Equation of a plane determined by three or four points in R4

[Rorschach]

How do you find the equation of a plane in determined by say three or four points in $\mathbb{R}^4$?

In $\mathbb{R}^{3}$ we would use the cross product to find normal vector, but that doesn't apply in $\mathbb{R}^4$.

 

[HOI]

Exactly what do you mean by a "plane" in four dimensions? A two dimensional, flat, surface or a three dimensional, flat, subspace?

If you mean a two dimensional surface then it can be determined by three points. Calling the extra dimension "t", we can write the plane as x= Au+ Bv+ C, y= Du+ Ev+ F, z= Gu+ Hv+ I, t= Ju+ Kv+ L. That is, since it is two dimensional it can be written in terms of two parameters and since it is a plane those functions can be taken to be linear. Given three points, \(\displaystyle (x_1, y_1, z_1, t_1)\), \(\displaystyle (x_2, y_2, z_2, t_2)\) and \(\displaystyle (x_3, y_3, z_3, t_3)\), and taking parameters u and v such that the first point corresponds to u= 0, v= 0, the second to u= 1, v= 0, and the third to u= 0. v= 1 we have 12 linear equations
\(\displaystyle x_1= C\)
\(\displaystyle y_1= F\)
\(\displaystyle z_1= I\)
\(\displaystyle t_1= L\)
\(\displaystyle x_2= A+ C\)
\(\displaystyle y_2= D+ F\)
\(\displaystyle z_2= G+ I\)
\(\displaystyle t_2= J+ L\)
\(\displaystyle x_3= B+ C\)
\(\displaystyle y_3= E+ F\)
\(\displaystyle z_3= H+ I\)
\(\displaystyle t_3= K+ L\)
to solve for the 12 coefficients.

If you mean a three dimensional subspace of the four dimensional space you will need four points. A three dimensional subspace will require three parameters. Now we would write, in parametric equations
\(\displaystyle x= Au+ Bv+ Cw+ D\)
\(\displaystyle y= Eu+ Fv+ Gw+ H\)
\(\displaystyle z= Iu+ Jv+ Kw+ L\)
\(\displaystyle t= Mu+ Nv+ Ow+ P\).
Taking the four points to correspond to parameters u= v= w= 0; u= 1, v= w= 0; v= 1, u= w= 0; and w= 1, u= v= 0, we have a total of 16 linear equations to solve for the 16 coefficients.

 

[I like Serena]

How do you find the equation of a plane in determined by say three or four points in $\mathbb{R}^4$?
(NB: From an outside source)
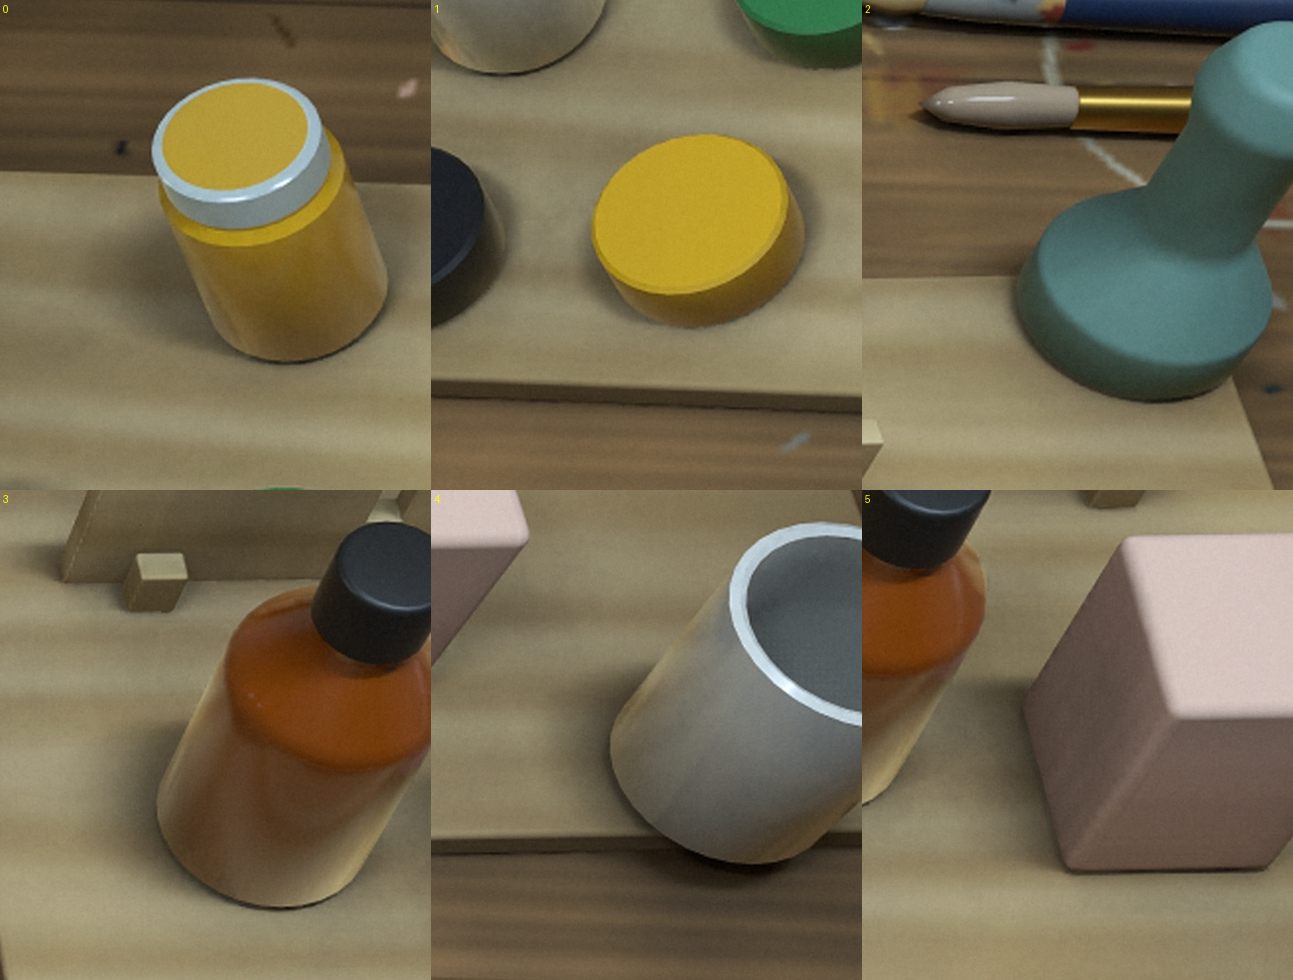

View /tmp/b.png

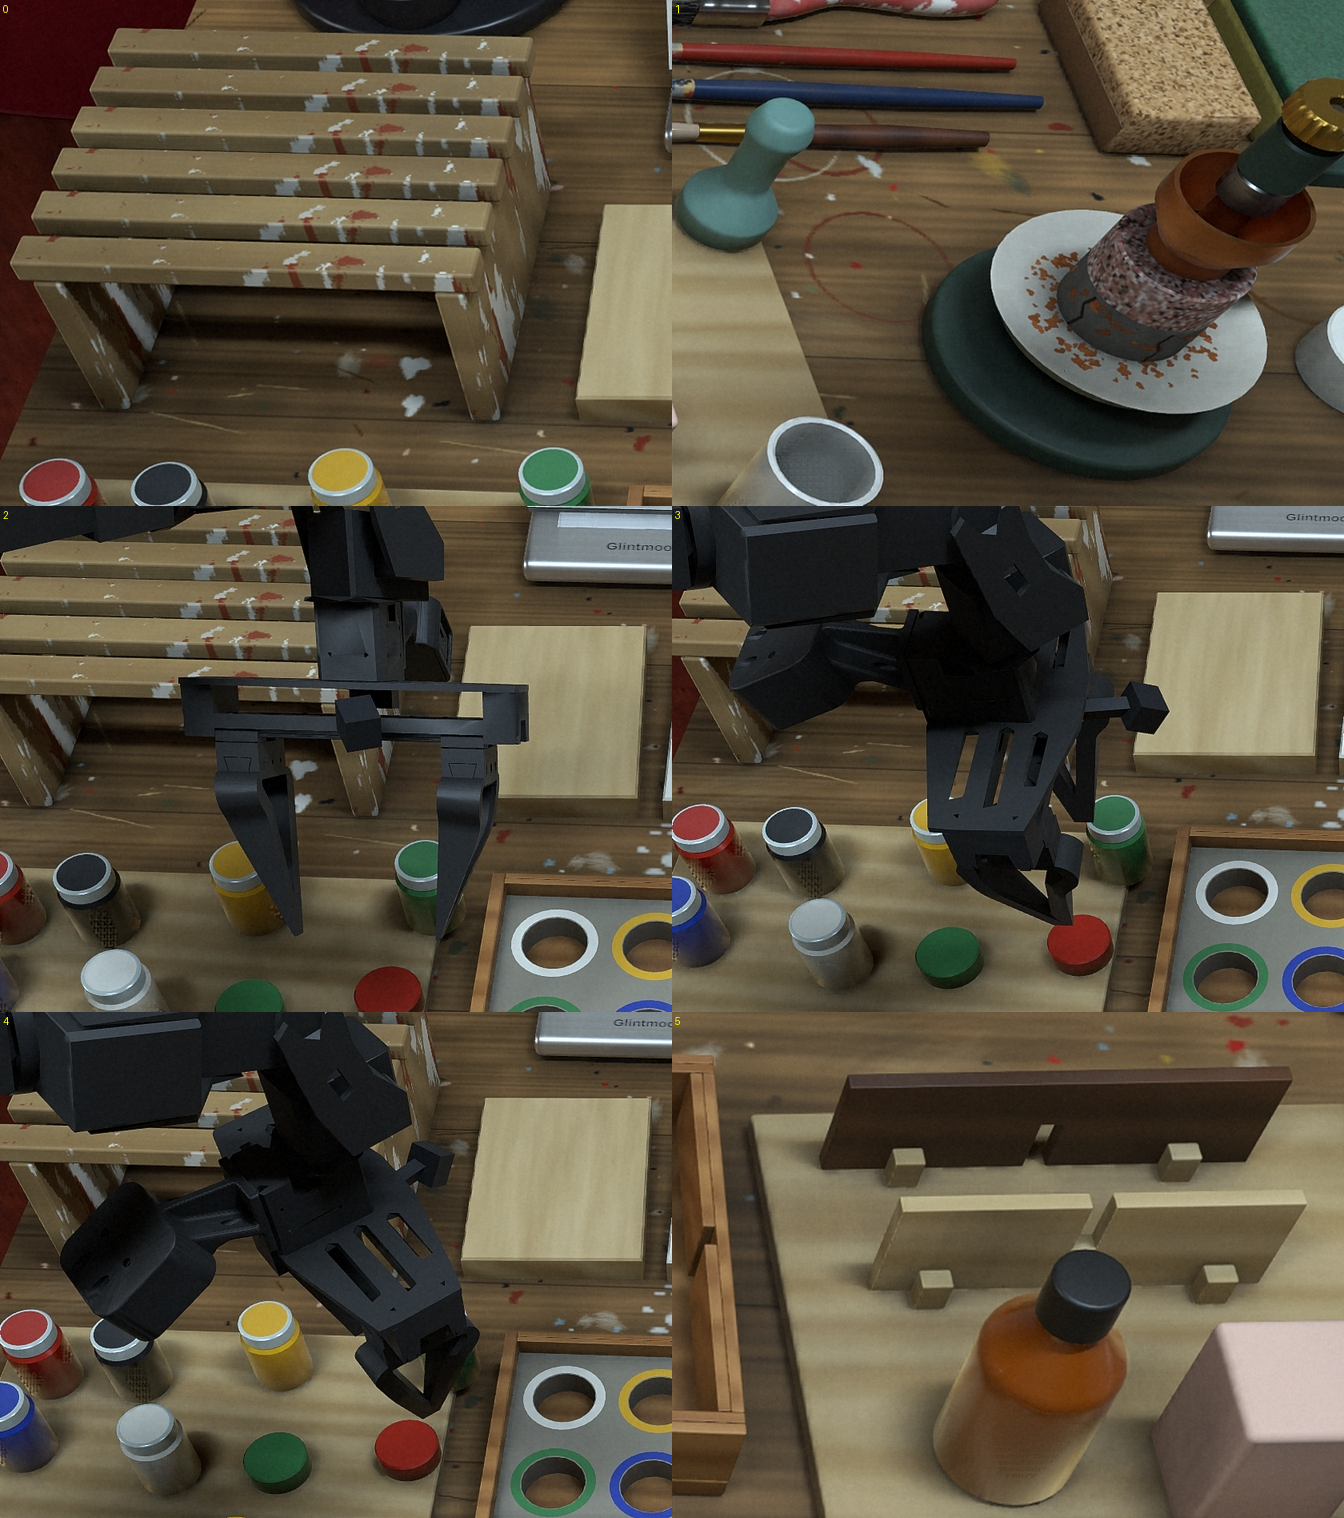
In $\mathbb{R}^{3}$ we would use the cross product to find normal vector, but that doesn't apply in $\mathbb{R}^4$.

Hi Rorschach,

There is a generalized cross product.
For 4 dimensions it is:
$$\mathbf n = \begin{vmatrix}a_1&a_2&a_3&a_4 \\ b_1&b_2&b_3&b_4 \\ c_1&c_2&c_3&c_4 \\ \mathbf e_1&\mathbf e_2&\mathbf e_3&\mathbf e_4\end{vmatrix} \tag 1$$
where $\mathbf e_i$ are the standard unit vectors, and where $|\cdot|$ denotes the determinant.
The result $\mathbf n$ is a vector that is perpendicular to $\mathbf a, \mathbf b$, and $\mathbf c$.

We can use it to find the equation of a hyperplane, which is a 3D plane in 4 dimensions.More generally, suppose $\mathbf v_1, ..., \mathbf v_k$ are the vectors that span a plane.
Then we can find the normal vectors by solving $\mathbf v_1 \cdot \mathbf n = 0, ..., \mathbf v_k \cdot \mathbf n = 0$.
Or in matrix notation:
$$\begin{bmatrix}\mathbf v_1 & ... & \mathbf v_k\end{bmatrix}^T\mathbf n = 0 \tag 2$$
We can solve it for instance with Gaussian elimination.